We can see that stack traces are almost the same, function offsets are very close and the faulted instruction is the same up to the opcode. Not to mention that bugchecks are identical:

RDR_FILE_SYSTEM (27)
    If you see RxExceptionFilter on the stack then the 2nd and 3rd
parameters are the exception record and context record. Do a .cxr on the
3rd parameter and then kb to obtain a more informative stack trace.

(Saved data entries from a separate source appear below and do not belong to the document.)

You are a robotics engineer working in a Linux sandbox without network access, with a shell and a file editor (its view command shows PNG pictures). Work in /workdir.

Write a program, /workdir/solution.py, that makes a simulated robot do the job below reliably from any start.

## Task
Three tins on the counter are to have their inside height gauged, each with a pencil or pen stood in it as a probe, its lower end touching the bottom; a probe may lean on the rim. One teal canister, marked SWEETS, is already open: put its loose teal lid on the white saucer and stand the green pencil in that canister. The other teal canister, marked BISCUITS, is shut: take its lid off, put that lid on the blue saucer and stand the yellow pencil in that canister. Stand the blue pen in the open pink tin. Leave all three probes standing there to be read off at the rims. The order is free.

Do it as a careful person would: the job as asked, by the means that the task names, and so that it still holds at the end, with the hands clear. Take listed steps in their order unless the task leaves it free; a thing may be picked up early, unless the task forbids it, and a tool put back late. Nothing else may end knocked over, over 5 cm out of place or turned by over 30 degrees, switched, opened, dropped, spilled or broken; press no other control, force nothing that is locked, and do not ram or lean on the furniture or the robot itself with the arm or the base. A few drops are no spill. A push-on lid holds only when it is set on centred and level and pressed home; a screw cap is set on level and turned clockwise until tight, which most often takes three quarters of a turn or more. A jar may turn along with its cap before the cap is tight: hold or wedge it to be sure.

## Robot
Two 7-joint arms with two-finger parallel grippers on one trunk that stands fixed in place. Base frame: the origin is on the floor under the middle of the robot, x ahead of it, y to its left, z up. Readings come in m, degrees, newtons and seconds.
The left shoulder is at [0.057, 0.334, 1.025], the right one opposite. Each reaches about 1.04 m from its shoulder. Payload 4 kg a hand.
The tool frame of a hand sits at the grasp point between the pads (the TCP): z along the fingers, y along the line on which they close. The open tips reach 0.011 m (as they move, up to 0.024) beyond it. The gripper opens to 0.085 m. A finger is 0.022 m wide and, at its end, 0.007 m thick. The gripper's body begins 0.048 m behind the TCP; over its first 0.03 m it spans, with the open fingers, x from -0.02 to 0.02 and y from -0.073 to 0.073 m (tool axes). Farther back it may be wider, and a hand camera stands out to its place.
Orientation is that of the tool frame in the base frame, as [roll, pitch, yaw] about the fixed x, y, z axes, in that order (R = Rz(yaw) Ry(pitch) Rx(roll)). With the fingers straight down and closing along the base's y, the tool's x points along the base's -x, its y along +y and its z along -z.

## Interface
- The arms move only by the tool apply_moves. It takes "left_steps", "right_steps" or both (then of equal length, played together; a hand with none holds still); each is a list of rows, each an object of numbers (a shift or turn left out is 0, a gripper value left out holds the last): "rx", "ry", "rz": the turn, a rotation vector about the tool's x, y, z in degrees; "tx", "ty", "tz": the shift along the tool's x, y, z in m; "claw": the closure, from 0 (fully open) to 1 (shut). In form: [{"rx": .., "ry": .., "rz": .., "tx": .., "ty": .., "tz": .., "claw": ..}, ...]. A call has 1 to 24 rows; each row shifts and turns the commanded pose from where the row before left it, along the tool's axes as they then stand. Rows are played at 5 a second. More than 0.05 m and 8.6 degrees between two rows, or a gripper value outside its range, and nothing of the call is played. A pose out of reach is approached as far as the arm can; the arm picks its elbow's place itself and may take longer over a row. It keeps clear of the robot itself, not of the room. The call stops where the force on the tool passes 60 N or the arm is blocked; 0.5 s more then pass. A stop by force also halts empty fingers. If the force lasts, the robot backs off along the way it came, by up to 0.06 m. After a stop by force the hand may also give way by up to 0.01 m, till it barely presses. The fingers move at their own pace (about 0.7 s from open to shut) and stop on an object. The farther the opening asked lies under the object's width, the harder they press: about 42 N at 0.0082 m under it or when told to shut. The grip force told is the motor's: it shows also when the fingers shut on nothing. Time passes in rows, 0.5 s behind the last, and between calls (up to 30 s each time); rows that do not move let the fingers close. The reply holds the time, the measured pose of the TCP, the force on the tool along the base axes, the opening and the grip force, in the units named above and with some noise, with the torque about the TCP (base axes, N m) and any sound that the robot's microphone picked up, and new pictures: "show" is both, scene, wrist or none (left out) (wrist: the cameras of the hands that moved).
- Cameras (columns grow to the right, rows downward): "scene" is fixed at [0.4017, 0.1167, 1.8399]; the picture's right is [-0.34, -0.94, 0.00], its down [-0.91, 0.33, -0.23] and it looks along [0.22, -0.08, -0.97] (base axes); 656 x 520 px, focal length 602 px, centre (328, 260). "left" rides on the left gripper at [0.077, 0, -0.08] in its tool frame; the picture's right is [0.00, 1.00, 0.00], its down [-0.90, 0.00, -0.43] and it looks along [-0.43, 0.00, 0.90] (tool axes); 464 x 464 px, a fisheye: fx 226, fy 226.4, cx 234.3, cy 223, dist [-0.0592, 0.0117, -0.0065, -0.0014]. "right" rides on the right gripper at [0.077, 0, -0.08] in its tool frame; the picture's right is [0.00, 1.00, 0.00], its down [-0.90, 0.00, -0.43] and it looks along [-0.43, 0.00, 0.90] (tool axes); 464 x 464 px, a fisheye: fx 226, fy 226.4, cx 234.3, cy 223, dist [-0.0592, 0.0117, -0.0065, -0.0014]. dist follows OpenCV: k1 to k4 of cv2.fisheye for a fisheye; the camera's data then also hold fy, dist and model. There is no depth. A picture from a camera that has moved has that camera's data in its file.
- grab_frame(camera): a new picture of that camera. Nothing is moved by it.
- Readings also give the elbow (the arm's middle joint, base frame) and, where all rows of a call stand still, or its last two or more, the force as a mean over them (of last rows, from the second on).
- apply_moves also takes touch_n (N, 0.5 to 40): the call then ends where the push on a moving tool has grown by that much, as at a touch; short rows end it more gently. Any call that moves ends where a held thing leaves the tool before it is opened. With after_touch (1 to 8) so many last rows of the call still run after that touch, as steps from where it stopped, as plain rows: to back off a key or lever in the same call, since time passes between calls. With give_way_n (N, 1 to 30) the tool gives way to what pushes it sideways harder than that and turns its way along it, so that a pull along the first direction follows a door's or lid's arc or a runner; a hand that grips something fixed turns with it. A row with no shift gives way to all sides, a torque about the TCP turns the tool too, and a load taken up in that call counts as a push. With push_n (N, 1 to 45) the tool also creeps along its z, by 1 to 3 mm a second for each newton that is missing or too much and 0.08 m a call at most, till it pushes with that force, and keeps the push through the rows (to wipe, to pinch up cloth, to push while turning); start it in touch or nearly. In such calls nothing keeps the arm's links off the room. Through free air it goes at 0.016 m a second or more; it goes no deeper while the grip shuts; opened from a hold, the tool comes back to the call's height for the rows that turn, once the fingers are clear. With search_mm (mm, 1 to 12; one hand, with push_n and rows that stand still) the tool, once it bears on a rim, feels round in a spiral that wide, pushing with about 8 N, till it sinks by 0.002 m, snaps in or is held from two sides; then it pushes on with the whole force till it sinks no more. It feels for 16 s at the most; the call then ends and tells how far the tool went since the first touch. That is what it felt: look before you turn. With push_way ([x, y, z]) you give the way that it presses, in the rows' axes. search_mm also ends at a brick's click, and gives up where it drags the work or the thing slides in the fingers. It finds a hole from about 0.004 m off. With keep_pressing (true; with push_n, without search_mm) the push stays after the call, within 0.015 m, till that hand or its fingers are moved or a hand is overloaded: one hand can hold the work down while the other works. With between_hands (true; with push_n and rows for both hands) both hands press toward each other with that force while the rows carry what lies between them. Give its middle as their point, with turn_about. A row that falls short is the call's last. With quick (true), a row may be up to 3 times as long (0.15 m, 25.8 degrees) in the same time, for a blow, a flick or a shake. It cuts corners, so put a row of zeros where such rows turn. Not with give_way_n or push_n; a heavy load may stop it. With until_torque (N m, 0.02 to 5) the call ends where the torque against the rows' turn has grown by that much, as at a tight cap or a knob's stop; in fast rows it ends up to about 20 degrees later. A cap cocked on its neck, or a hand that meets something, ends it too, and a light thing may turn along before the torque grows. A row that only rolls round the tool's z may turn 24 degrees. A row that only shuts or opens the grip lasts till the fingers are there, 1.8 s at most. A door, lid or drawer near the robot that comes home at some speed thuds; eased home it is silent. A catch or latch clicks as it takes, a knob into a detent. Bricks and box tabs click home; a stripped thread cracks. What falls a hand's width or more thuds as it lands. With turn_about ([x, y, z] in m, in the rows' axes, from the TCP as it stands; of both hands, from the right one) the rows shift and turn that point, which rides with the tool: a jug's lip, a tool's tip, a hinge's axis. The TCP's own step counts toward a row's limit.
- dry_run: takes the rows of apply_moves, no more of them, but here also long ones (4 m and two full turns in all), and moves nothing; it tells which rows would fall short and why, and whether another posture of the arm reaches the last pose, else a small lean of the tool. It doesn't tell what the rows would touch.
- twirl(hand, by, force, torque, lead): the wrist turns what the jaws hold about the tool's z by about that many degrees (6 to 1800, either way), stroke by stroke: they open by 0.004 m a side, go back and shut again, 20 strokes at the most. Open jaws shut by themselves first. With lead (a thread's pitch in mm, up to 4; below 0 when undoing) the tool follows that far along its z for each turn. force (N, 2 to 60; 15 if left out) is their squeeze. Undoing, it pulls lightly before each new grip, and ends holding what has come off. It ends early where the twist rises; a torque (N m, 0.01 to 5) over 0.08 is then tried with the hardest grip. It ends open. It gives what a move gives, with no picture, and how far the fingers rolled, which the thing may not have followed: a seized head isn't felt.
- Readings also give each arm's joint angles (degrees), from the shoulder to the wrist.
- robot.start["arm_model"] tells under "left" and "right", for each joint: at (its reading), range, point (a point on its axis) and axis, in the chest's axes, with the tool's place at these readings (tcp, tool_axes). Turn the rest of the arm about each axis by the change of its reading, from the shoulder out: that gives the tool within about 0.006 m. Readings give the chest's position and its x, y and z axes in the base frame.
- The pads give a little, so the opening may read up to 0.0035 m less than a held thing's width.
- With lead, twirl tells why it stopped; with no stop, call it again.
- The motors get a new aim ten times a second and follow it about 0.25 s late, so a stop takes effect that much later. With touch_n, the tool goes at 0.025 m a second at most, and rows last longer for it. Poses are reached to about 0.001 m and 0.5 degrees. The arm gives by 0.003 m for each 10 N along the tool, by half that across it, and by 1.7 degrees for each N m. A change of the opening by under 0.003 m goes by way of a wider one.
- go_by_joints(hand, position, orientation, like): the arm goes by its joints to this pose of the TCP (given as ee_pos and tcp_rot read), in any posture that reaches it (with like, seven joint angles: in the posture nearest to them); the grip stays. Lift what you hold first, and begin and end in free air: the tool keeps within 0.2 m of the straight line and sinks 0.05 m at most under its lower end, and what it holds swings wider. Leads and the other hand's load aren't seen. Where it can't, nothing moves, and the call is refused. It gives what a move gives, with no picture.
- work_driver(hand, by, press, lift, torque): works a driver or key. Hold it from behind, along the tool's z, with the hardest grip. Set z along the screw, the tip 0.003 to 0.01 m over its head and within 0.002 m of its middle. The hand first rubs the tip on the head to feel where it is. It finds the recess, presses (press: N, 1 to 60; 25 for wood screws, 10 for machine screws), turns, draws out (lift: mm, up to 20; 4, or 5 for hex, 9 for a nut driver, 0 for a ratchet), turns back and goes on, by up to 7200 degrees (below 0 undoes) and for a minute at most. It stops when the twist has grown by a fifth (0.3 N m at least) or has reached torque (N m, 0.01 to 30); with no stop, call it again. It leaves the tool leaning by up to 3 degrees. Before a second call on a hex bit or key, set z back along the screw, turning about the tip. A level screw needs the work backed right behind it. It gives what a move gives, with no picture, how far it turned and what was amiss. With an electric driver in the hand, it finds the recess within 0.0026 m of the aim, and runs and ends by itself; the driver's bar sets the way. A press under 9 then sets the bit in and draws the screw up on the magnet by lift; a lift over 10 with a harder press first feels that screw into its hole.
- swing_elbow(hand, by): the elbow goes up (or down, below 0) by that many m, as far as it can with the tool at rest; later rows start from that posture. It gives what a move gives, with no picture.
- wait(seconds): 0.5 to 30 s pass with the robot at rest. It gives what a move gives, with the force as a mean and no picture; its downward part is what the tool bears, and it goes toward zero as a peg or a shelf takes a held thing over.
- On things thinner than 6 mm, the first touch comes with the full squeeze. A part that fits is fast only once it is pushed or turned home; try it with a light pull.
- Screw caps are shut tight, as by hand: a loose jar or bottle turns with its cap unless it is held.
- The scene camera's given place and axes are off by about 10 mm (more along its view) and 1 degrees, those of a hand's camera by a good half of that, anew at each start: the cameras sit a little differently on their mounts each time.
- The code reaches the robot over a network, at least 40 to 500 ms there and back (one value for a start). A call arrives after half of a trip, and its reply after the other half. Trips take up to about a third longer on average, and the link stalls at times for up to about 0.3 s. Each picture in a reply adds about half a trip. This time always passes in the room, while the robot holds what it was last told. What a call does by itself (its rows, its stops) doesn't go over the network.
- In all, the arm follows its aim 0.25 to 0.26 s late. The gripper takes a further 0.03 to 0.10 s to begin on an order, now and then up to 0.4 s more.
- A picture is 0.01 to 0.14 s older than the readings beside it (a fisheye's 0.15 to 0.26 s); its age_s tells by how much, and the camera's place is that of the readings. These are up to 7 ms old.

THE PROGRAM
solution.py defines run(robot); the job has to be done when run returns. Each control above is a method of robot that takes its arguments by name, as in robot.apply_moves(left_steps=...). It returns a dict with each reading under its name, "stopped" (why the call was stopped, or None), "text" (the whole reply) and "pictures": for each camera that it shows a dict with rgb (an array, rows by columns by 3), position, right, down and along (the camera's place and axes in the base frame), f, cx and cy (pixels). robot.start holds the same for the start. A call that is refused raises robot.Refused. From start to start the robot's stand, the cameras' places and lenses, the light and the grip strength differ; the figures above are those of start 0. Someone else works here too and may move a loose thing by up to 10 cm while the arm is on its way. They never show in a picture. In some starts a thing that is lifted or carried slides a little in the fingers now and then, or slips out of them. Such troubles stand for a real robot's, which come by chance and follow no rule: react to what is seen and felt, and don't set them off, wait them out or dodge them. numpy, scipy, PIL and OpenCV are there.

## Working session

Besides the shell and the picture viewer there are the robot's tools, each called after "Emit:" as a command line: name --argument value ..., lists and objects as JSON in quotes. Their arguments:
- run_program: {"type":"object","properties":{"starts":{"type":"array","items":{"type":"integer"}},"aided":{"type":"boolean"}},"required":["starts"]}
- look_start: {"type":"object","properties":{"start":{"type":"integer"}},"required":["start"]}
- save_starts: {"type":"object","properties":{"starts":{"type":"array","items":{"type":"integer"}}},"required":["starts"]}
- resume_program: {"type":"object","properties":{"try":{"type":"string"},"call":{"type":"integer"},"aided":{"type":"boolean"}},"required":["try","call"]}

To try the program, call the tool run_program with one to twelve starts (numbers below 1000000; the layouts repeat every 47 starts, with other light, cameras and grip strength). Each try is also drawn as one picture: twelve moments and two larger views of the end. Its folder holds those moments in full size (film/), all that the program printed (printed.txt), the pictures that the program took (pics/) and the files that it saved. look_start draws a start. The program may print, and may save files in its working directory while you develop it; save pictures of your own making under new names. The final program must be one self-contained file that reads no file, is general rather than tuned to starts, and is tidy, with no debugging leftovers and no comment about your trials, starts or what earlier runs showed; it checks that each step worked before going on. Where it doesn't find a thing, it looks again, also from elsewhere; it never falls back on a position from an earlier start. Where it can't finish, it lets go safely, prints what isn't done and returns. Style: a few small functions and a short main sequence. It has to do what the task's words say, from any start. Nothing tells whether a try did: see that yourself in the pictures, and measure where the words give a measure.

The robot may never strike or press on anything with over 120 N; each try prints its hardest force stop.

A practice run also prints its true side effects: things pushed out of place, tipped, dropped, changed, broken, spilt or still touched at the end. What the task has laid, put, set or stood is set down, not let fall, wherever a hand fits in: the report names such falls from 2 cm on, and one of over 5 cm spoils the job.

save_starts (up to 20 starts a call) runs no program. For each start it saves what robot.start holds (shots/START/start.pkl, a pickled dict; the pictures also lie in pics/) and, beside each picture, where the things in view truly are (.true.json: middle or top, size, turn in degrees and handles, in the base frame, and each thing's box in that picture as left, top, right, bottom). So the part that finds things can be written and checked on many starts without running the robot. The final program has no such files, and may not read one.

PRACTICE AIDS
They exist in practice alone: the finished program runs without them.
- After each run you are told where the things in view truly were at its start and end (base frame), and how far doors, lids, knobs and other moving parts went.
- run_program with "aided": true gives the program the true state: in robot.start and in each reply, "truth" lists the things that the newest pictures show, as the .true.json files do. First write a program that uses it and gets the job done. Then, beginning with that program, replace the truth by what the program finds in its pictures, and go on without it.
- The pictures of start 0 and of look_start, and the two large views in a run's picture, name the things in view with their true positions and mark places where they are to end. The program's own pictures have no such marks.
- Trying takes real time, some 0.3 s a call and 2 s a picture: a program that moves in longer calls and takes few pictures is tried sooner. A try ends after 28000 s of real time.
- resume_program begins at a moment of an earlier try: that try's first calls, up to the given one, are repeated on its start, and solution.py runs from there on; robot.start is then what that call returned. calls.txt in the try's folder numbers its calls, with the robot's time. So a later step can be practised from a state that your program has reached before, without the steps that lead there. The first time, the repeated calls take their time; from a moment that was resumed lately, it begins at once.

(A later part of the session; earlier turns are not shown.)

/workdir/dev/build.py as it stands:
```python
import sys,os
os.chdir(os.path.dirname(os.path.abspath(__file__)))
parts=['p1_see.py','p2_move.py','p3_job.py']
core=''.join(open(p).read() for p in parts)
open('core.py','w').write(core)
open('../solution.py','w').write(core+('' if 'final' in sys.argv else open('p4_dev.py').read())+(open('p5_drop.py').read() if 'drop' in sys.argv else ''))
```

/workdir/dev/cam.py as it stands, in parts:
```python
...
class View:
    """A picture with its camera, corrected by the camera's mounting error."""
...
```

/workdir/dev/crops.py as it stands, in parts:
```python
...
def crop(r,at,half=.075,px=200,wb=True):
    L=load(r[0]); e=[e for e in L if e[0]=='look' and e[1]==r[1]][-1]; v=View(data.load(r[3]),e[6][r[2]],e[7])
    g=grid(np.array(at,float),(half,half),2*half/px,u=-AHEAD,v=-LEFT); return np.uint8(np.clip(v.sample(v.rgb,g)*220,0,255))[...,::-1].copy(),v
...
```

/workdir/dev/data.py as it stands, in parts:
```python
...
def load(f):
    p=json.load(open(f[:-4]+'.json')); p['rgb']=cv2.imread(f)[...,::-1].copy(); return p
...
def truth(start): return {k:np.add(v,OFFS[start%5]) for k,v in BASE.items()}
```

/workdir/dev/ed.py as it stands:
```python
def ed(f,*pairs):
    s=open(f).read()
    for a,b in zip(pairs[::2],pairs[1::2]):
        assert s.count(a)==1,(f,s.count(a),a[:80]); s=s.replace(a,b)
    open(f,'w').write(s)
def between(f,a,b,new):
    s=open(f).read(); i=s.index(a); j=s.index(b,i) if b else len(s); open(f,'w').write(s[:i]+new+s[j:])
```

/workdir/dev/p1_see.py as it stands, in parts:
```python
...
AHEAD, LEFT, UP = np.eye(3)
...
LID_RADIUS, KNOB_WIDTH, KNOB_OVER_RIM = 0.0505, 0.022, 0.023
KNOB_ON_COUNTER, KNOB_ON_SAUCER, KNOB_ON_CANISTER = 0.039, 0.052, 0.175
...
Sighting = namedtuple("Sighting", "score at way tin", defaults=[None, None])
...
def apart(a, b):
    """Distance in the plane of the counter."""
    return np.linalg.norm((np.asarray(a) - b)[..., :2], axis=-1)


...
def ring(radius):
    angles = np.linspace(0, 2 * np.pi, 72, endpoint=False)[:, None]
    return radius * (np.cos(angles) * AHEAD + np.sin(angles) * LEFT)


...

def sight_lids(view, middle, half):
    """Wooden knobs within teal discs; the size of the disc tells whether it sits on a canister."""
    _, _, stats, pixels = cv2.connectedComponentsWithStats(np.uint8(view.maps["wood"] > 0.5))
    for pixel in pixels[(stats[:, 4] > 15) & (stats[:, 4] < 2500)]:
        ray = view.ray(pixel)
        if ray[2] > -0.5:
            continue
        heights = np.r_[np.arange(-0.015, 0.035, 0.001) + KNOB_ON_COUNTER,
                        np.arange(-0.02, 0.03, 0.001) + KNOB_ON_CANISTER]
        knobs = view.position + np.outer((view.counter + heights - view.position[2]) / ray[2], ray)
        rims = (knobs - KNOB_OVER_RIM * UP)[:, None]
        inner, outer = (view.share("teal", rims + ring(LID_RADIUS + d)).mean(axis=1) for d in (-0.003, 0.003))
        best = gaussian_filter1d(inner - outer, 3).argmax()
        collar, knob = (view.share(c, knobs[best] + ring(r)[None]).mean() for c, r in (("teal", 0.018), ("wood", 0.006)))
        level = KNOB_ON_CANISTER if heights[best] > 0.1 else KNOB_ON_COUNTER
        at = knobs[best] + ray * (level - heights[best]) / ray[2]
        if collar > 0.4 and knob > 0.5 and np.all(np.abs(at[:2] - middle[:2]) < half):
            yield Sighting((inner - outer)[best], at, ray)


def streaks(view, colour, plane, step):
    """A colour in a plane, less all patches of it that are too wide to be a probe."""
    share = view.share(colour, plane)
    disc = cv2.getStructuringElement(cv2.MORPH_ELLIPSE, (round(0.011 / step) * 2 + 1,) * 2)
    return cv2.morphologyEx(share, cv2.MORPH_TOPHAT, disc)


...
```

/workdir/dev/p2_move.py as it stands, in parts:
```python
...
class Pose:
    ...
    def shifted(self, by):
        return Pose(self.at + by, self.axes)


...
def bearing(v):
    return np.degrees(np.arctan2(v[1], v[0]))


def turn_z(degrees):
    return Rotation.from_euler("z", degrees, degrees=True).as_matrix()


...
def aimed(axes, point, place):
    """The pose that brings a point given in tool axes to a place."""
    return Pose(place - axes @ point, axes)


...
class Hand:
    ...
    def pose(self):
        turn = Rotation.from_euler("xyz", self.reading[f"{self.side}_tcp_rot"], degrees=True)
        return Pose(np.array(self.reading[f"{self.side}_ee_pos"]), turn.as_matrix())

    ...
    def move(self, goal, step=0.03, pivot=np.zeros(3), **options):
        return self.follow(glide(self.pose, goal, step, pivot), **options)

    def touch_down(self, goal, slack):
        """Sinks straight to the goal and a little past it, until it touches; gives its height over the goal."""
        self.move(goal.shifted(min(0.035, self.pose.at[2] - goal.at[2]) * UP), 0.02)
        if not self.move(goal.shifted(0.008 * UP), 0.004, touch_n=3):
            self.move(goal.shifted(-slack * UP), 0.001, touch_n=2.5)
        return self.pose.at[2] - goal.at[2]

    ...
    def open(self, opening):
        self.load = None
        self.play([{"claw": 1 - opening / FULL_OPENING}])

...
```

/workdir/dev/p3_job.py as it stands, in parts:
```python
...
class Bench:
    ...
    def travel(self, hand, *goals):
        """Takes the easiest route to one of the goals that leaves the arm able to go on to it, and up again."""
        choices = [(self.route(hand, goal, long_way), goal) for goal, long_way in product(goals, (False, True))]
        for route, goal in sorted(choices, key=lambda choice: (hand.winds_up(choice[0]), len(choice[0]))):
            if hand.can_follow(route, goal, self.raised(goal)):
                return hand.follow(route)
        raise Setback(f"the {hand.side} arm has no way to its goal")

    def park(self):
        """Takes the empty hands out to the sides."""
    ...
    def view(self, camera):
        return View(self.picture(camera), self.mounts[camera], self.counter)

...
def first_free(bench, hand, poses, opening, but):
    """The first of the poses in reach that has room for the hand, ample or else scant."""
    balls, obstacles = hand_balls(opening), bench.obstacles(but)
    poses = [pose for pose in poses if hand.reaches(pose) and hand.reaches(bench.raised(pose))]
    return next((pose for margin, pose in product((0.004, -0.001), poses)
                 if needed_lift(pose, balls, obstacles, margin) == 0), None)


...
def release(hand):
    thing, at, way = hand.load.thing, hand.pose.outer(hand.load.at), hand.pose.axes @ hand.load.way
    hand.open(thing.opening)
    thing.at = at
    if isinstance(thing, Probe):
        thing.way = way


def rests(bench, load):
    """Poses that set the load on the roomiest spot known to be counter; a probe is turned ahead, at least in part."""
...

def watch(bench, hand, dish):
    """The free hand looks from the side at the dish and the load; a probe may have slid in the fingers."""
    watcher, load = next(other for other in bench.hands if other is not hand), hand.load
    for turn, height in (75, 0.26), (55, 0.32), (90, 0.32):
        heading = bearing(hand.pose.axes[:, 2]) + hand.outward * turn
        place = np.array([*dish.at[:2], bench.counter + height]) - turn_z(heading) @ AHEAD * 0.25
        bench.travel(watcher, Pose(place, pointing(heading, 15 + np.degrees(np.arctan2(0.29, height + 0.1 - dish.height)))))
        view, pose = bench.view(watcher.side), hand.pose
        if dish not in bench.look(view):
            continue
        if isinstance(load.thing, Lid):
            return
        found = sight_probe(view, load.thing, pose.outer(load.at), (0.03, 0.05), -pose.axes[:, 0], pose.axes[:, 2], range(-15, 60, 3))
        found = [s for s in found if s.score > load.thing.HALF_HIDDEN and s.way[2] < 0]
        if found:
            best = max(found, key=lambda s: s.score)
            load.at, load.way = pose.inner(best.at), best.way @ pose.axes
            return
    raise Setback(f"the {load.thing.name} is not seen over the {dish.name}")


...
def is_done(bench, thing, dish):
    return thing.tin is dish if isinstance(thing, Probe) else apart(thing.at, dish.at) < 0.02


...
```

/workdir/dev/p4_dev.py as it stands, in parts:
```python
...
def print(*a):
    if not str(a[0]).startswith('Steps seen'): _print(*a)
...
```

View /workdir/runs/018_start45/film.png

    The high 16 bits of the first parameter is the RDBSS bugcheck code,
which is defined as follows:
     RDBSS_BUG_CHECK_CACHESUP  = 0xca550000,
     RDBSS_BUG_CHECK_CLEANUP   = 0xc1ee0000,
     RDBSS_BUG_CHECK_CLOSE     = 0xc10e0000,
     RDBSS_BUG_CHECK_NTEXCEPT  = 0xbaad0000

Therefore, we can also say that these crashes are platformorphic. Obviously, this stems from the fact that source code was identical or almost identical for both platforms.